- Pine watched as the group settled down to rest, idle chatter filling the quiet that would otherwise have lingered. There had been little silence or stillness in his life ever since he had joined them. "And what about you, Pine?" came the question, involving him in their discussion without his say-so, reminding him that they considered him part of their group despite his differences. "What is your favourite childhood memory?"His idle growing time hadn't lasted nearly as long as he thought they were used to, especially not the longer races. There were always things to do in a roaming tabaxi camp, and his early years were filled with learning of that sort, rather than play. Still, there was an enduring memory that he looked back upon with fondness. There had been little time to consider such things in recent times. Little time for anything except the desperate attempt at survival and their current tasks, but he supposed in this short time of rest, there was time. It was a distraction, he knew, for the group to remember things in the world they enjoyed, things to keep fighting to preserve. "The first time I met a dwarf," he said after that moment of contemplation. That was the simplest explanation, but they were still looking at him, questions poised on those lips, despite the fact that he did not wish to share such things casually. "I had never seen any of the furless races before."
- He still remembered those hands; large as he had been small. They had been rough from a long lifetime of toil, but smooth in a way that had been fascinating to him, only the scantest of hairs seen anywhere, and certainly nothing like his people. They had gone there to trade, but had become trapped by the weather that had made travel from it too treacherous. A whole winter they had stayed and been welcomed, each of the clan's young sent to different of the dwarves to learn what they could and to keep them occupied while unable to roam in outside as they were used to.
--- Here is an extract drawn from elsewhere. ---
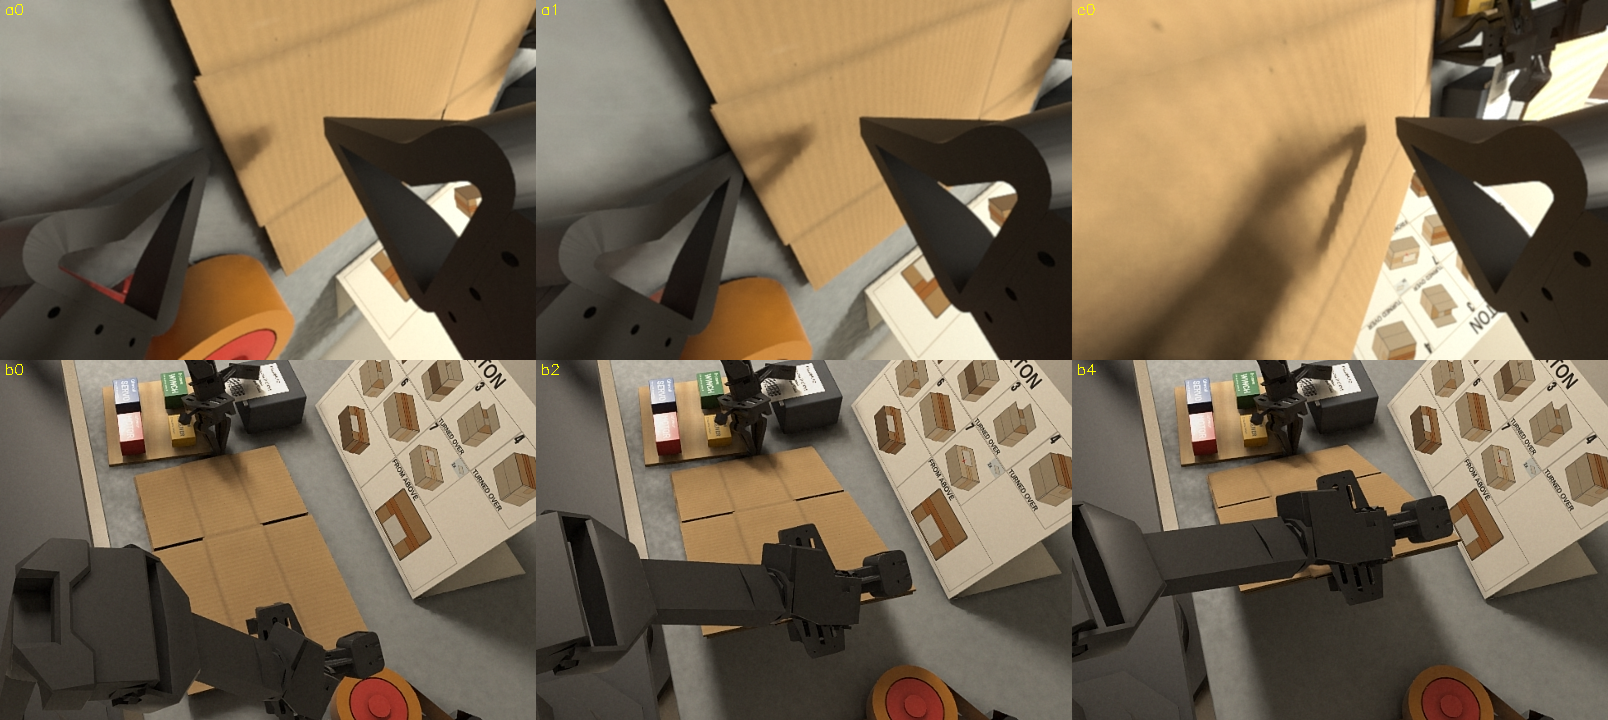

He'd been given to her, still so young that he struggled with balance at times, because he was small and because out of all of the young in his clan he was the quietest. He realized that now, because she had been old for a dwarf, her greying years well under way. She would have struggled with keeping track of the more rambunctious of the clan's young. Hours she spent talking to him each day, oftentimes stroking over his fur, or combing it using a finely crafted comb made of gemstone that glittered in a way that had fascinated him. On her lap he learned dwarvish, he learned of the dwarven clans and their history, he learned of the ways people interacted and why, because she was happy to just talk and talk about what she saw while he listened. He grew in the months that they stayed there, and he learned from the wisdom of one that had walked the earth for hundreds of years. He liked to think that some of that wisdom stuck with him, as her words often had. But it was the largeness of those furless hands that he remembered the most. How they were warm, and kind, and had cradled him in their gentle care. Of the scent of her skin and the patina of the dwarven hold they were staying in, and that lilt of her voice as she murmured to him in his sleepy rest on her lap. - He looked up and over to the rest of the group to find that their conversation and attention had moved on. It was better that way. He had no wish to recount the tale to others more than he had.
As Effie gets the question, she thinks for a long moment before finally answering with a smirk on her lips "The first time I didn't need the Baron saving my ass."
If pushed for more details, she'd describe a very young Effie, watching a wealthy nobleman strolling through the circus grounds. Her heart pounding with excitement as she plots her next move.
She'd decided to attempt a daring theft against this egocentric lord-of-something, hoping to slip the coin pouch from his pocket.
As he passes by, Effie moves with practiced grace, her body language suggesting she's merely admiring the spectacle. She reaches out, her fingers brushing against the nobleman's coat. But at the last moment, her hand falters, the fear of being caught taking over. Just as she's about to give up, the nobleman turns to look at her. Effie freezes, her heart pounding in her chest. The nobleman, however, is not oblivious to her attempt. His face contorts with anger as he catches her red-handed. "How dare you!?" he exclaims, his voice filled with fury. "How dare you try to steal from me, a noble of the realm!?"